Карету трясло, осенний дождь стучал по крыше, оба, устав, замолчали. Генри откинул голову, прикрыл глаза и слегка дотронулся рукой до груди, где под рубашкой лежал пакет, переданный ему утром Кромвелем.
4. СВЕТ ЗАГОРЕЛСЯ
Таверна в Чилтернах, графство Бекингемншр, постепенно наполнялась народом. За длинным некрашеным столом их сидело пять или шесть человек.
— Как живем, спрашиваешь? Плохо живем. Хуже некуда.
Уинстэнли посмотрел на собеседника. Невысокий, коренастый, с черными глазами и горбатым носом. Черные волосы кольцами надают на лоб. И под стать южному типу — горячая и резкая речь.
— Есть нечего. Лето, помнишь, какое было? Сплошь дожди. Хлеб не родился. Уже сейчас в амбарах пусто, а что будет к весне?
— Да нам-то хватило бы, если жить своей семьей, — вставил худой, нервный человек помоложе. — Ты согласен, Джо? Хватило бы. Так ведь солдаты в каждом доме, они все и съедают.

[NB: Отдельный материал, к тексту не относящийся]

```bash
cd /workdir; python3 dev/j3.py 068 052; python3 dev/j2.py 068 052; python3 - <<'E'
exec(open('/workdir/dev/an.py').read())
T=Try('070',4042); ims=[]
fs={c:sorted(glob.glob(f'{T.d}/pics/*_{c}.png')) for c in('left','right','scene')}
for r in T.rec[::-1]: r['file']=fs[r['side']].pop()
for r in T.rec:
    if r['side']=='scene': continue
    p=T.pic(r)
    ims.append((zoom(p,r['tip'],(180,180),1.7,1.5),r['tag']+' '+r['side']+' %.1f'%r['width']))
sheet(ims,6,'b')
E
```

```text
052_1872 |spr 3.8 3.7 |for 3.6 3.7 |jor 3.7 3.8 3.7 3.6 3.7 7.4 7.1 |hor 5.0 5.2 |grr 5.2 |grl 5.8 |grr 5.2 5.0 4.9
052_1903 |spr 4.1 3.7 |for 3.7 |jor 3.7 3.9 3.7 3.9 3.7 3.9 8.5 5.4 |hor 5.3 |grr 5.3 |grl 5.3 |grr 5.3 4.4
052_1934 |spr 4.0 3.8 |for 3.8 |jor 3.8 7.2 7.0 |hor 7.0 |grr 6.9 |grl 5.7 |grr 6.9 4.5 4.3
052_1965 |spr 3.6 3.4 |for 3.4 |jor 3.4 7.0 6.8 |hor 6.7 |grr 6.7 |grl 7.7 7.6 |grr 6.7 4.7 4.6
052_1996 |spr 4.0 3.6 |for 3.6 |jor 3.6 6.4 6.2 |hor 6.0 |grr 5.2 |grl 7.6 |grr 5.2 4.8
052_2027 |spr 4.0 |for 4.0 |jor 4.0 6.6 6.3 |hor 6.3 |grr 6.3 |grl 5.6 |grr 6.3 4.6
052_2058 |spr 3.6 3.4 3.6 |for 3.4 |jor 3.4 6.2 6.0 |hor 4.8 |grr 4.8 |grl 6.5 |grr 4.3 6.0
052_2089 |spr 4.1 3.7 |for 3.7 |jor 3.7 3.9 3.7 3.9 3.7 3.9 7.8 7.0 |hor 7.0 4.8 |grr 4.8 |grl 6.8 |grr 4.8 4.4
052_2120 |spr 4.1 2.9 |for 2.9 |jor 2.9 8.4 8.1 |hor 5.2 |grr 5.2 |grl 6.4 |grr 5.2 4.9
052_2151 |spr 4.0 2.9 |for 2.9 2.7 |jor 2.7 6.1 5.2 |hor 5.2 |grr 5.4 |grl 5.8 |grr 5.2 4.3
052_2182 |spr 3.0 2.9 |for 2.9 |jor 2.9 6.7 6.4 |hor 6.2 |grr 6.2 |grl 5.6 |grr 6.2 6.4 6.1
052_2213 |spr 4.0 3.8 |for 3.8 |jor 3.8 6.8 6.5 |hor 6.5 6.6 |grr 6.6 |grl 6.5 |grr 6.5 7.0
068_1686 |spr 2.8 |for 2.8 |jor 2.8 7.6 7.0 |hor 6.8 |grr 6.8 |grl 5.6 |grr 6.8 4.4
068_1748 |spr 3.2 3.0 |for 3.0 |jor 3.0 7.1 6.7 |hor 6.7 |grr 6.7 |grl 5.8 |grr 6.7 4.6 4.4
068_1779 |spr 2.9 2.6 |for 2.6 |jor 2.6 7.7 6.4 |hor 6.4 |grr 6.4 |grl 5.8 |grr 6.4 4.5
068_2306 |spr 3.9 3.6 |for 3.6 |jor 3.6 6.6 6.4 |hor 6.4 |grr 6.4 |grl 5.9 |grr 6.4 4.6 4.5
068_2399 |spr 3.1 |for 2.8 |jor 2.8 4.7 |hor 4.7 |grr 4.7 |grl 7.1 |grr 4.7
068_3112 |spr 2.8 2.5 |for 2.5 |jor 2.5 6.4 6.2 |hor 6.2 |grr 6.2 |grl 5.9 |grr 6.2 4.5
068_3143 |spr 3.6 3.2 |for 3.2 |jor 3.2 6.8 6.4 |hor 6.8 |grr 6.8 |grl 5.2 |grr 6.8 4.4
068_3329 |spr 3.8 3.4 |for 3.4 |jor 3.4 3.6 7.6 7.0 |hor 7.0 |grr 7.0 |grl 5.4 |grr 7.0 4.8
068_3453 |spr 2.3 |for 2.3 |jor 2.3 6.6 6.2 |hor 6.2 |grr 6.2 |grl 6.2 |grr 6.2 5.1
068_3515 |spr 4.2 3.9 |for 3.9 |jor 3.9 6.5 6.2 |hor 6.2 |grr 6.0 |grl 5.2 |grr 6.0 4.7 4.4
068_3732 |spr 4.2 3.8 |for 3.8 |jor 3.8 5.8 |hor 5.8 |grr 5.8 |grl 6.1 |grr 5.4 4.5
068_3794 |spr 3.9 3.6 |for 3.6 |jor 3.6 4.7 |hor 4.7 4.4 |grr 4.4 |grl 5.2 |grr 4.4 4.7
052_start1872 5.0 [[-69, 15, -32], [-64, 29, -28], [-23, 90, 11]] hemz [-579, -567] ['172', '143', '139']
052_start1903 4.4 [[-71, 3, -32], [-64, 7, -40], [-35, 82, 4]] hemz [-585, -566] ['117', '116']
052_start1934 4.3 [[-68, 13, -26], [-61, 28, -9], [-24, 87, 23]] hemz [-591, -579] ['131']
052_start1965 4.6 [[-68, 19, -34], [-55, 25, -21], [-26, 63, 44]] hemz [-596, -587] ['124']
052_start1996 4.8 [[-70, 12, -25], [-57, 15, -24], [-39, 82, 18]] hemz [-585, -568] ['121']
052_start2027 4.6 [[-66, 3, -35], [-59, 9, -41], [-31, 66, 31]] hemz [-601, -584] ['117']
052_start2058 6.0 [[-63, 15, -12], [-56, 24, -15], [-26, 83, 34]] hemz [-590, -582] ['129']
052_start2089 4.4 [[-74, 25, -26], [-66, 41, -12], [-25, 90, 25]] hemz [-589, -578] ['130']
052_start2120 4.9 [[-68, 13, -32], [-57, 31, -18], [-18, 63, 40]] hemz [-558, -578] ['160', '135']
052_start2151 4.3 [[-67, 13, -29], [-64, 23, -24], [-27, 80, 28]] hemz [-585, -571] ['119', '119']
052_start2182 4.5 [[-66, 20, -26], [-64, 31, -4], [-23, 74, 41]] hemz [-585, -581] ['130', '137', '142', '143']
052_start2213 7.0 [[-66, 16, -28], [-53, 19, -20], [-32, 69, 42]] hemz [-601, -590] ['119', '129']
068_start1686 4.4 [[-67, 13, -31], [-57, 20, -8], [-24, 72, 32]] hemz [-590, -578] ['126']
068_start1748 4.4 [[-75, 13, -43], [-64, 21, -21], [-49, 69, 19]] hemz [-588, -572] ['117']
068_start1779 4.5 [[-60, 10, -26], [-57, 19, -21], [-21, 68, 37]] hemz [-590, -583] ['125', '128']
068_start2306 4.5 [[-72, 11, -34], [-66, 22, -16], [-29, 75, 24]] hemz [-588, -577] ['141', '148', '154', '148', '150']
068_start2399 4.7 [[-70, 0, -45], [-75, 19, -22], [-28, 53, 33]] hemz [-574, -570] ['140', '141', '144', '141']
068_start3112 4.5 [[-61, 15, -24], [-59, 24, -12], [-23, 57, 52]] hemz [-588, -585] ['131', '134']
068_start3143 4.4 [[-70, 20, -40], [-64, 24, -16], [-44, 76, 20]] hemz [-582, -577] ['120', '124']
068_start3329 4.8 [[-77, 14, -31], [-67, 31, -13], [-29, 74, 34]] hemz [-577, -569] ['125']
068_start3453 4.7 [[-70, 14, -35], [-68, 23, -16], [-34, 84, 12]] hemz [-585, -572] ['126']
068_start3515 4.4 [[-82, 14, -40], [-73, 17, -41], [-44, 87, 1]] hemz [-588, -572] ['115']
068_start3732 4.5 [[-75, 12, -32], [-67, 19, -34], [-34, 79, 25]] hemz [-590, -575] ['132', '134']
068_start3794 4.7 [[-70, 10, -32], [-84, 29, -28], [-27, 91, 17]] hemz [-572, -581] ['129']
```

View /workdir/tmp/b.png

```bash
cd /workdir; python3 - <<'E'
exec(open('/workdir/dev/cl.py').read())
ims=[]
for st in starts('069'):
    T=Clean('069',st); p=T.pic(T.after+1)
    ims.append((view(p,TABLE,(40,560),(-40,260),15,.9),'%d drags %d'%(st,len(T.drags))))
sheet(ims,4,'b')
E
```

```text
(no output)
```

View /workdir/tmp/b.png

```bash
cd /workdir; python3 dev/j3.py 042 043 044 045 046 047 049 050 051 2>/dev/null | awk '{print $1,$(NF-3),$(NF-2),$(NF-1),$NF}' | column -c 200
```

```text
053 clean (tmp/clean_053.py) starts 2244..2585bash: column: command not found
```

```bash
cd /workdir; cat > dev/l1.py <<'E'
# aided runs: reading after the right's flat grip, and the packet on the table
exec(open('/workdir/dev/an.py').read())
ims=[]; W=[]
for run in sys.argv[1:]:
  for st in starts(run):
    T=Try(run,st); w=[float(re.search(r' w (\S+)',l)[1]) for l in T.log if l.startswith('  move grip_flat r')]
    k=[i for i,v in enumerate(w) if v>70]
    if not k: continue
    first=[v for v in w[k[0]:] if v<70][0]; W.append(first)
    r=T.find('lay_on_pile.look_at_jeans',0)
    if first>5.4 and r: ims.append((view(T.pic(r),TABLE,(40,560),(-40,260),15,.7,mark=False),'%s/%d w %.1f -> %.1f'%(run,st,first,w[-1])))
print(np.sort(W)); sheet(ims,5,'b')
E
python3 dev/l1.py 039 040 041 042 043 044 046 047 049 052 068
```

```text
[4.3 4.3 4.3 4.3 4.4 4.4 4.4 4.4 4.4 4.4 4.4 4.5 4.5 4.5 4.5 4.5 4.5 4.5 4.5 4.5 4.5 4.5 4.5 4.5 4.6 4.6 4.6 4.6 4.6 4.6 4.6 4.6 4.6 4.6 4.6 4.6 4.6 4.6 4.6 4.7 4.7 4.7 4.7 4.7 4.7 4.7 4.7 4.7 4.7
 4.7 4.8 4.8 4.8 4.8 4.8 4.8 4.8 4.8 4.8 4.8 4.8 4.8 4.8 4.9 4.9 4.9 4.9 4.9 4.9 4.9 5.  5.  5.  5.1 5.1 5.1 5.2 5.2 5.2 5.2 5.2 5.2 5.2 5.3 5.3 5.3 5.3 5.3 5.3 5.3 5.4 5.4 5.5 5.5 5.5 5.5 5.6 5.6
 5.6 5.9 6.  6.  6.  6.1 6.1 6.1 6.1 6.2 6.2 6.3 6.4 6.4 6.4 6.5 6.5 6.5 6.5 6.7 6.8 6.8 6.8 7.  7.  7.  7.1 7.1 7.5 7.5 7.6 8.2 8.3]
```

— Солдаты, конечно, — кивнул чернявый Джо. — Но не в них только дело. Смотри, что получается: на ремесло нет спроса, торговля в упадке. У нас жены и дети, у кого шесть, у кого восемь душ семья, все просят хлеба, а как его заработать? Сейчас платят сам знаешь сколько. И себя-то не прокормить, не только семью. А цены на хлеб вдвое выше, чем до войны. Хоть по миру иди, да и тут загвоздка: никто подавать не станет, верно я говорю, Питер? — он повернулся к худощавому.
— Да что подавать, — отозвался тот, — когда нищих столько развелось — у всех дверей просят. И дети, и калеки… Их уже и не замечают, сердца ожесточились… А воровать начинают — в тюрьму. Вот многие и подыхают с голоду. — Он отхлебнул пива и поморщился.
— Хлеба нет потому, что лорды огораживают землю. — Джо опять выдвинулся вперед. — Там, где мы раньше могли кормиться или пасти скот, теперь их овцы гуляют — за загородкой.
— У нас то же самое. — Джерард внимательно посмотрел на Джо. Он ему нравился, честное, мужественное лицо внушало доверие.
— А вы не думали, как одолеть… дьявола? — спросил он осторожно.
— Как его одолеешь… — Джо быстро глянул ему прямо в глаза. — Для них, лордов, все: и земля, и леса, и зверь, и рыба. А остальные — их рабы. Если я, к примеру, срублю дерево, чтобы растопить очаг, или подстрелю дрофу, меня потащат в тюрьму. Мы не можем ни держать скот, ни построить дом без разрешения лорда. А почему я должен ему подчиняться? Почему, если я арендую у него клочок земли, с меня требуют клятвы, что я буду покорным держателем? Правильнее сказать — рабом!